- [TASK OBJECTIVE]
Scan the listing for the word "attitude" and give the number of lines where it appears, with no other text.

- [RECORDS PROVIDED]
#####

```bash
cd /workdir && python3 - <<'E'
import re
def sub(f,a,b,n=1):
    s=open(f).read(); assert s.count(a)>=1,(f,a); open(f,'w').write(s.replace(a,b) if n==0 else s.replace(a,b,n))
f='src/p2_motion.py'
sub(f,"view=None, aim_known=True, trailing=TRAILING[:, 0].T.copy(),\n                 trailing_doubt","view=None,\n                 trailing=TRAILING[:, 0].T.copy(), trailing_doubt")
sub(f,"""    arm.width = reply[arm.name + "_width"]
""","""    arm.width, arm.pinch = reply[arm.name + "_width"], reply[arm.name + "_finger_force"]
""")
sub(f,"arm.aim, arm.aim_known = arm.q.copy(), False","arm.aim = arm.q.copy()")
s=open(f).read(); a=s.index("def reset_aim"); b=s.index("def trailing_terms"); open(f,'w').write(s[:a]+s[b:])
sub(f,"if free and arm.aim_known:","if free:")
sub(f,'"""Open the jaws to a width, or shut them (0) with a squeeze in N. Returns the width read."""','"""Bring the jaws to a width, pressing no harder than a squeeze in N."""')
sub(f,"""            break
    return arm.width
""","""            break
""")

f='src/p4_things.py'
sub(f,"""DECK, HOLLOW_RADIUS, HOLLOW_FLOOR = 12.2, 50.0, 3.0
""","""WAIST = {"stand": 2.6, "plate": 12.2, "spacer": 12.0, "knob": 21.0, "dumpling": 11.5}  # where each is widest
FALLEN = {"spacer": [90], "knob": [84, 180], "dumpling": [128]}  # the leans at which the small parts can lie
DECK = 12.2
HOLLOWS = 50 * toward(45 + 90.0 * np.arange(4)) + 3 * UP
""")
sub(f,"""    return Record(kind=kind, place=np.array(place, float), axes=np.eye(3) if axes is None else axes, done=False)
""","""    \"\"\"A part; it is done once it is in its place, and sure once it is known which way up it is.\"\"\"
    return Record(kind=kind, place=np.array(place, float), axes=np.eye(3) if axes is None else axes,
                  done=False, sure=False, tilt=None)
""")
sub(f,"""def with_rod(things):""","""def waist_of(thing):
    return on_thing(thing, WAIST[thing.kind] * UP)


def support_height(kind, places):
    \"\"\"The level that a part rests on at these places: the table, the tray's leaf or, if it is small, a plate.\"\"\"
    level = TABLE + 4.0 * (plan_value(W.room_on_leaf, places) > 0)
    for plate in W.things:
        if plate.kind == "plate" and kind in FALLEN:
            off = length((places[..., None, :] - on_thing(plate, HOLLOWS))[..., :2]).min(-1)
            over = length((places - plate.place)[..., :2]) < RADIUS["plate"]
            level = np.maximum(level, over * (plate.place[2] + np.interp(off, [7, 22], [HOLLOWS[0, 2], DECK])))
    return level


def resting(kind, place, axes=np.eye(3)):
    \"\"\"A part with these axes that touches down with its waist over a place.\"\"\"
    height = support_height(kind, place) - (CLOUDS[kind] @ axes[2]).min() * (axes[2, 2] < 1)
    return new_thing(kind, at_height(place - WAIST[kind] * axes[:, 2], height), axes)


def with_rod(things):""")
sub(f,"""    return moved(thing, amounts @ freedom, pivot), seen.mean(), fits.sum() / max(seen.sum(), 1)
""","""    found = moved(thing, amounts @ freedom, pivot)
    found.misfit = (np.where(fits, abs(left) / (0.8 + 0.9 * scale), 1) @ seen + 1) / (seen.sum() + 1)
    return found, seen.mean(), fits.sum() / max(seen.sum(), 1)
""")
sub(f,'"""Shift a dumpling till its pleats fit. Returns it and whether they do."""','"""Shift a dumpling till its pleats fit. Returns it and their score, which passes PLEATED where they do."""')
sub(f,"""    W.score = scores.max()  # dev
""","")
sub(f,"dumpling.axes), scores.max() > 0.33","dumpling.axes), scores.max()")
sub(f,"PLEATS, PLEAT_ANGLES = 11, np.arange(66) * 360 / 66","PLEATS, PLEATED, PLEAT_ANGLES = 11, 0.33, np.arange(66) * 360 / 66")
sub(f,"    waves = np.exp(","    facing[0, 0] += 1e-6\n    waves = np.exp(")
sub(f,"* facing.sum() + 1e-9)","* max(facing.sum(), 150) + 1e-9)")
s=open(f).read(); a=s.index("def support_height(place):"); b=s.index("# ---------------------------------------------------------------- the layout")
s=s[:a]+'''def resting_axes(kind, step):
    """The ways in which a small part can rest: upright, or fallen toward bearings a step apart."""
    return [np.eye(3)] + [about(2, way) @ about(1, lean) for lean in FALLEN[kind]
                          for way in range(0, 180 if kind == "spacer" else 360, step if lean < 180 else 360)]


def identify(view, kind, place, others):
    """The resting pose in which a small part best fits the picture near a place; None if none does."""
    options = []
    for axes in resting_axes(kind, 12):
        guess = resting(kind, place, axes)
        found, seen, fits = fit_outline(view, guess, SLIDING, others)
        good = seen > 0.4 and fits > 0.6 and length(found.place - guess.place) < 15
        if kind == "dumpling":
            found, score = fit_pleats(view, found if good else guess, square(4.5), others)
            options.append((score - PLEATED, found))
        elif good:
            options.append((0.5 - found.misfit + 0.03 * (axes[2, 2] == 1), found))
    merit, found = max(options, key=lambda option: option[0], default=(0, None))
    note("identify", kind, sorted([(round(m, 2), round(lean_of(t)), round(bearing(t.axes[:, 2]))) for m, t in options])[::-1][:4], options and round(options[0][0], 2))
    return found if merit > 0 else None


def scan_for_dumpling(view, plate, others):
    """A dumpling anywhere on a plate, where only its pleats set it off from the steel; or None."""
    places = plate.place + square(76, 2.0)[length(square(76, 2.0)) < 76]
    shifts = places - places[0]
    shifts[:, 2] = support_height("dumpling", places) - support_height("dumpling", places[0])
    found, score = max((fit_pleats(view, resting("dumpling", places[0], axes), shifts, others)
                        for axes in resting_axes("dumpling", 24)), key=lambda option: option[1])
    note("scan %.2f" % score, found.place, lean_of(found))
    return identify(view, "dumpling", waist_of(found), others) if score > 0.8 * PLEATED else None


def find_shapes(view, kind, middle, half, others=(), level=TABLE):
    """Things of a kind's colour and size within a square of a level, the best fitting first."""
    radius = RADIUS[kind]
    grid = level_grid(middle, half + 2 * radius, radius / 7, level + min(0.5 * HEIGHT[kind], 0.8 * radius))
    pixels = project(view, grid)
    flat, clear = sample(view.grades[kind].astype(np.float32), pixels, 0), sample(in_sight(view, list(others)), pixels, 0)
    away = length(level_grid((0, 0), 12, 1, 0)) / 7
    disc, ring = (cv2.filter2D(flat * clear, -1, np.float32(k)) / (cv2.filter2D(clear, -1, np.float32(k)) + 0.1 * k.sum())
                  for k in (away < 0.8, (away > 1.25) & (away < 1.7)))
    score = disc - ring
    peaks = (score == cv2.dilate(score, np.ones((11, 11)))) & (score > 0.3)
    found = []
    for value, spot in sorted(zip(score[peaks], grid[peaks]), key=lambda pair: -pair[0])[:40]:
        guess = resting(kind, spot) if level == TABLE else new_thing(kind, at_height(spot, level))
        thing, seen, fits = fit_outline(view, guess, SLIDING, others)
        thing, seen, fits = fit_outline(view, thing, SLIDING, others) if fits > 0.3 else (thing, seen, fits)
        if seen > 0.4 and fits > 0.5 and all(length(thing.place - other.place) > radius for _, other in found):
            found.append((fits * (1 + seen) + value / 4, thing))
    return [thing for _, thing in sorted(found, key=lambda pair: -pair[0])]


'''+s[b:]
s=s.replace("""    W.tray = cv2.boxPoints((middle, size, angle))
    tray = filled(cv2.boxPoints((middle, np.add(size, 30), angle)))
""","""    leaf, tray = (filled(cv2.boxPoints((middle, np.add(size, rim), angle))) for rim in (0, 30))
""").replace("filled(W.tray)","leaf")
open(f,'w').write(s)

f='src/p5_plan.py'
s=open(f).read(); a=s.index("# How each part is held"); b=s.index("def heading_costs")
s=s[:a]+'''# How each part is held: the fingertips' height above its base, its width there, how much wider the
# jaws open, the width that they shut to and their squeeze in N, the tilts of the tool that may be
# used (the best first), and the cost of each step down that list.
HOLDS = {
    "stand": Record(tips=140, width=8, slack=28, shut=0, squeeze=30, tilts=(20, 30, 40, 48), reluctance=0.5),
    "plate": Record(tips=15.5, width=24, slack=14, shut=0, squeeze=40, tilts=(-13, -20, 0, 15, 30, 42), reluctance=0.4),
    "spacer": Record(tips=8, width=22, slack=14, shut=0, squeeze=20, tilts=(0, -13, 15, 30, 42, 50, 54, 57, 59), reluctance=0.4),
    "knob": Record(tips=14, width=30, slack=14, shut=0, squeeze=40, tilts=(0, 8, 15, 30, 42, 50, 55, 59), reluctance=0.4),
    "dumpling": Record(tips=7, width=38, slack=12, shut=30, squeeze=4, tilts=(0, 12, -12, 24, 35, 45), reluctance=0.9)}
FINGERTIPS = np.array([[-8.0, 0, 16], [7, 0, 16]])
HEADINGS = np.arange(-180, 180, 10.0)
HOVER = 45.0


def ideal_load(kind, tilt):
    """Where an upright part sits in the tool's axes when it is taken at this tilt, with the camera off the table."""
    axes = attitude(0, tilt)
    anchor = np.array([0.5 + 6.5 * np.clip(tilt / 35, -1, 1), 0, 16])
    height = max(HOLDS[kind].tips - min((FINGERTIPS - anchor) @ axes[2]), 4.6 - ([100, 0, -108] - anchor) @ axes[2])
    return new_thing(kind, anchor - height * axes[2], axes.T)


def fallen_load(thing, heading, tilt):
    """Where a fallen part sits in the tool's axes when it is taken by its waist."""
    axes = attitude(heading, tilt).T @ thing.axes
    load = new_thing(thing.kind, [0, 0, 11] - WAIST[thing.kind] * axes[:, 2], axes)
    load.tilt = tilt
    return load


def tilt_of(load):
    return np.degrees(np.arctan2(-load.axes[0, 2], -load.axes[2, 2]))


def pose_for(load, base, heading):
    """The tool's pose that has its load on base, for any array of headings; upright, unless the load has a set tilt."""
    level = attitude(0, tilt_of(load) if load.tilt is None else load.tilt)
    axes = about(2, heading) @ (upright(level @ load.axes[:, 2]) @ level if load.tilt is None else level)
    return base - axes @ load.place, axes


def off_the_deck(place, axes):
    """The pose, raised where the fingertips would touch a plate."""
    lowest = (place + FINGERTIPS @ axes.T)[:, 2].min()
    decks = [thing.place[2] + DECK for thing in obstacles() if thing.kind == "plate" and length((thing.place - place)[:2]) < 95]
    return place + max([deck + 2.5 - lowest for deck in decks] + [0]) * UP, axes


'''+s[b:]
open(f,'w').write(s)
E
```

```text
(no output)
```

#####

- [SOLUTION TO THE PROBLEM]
3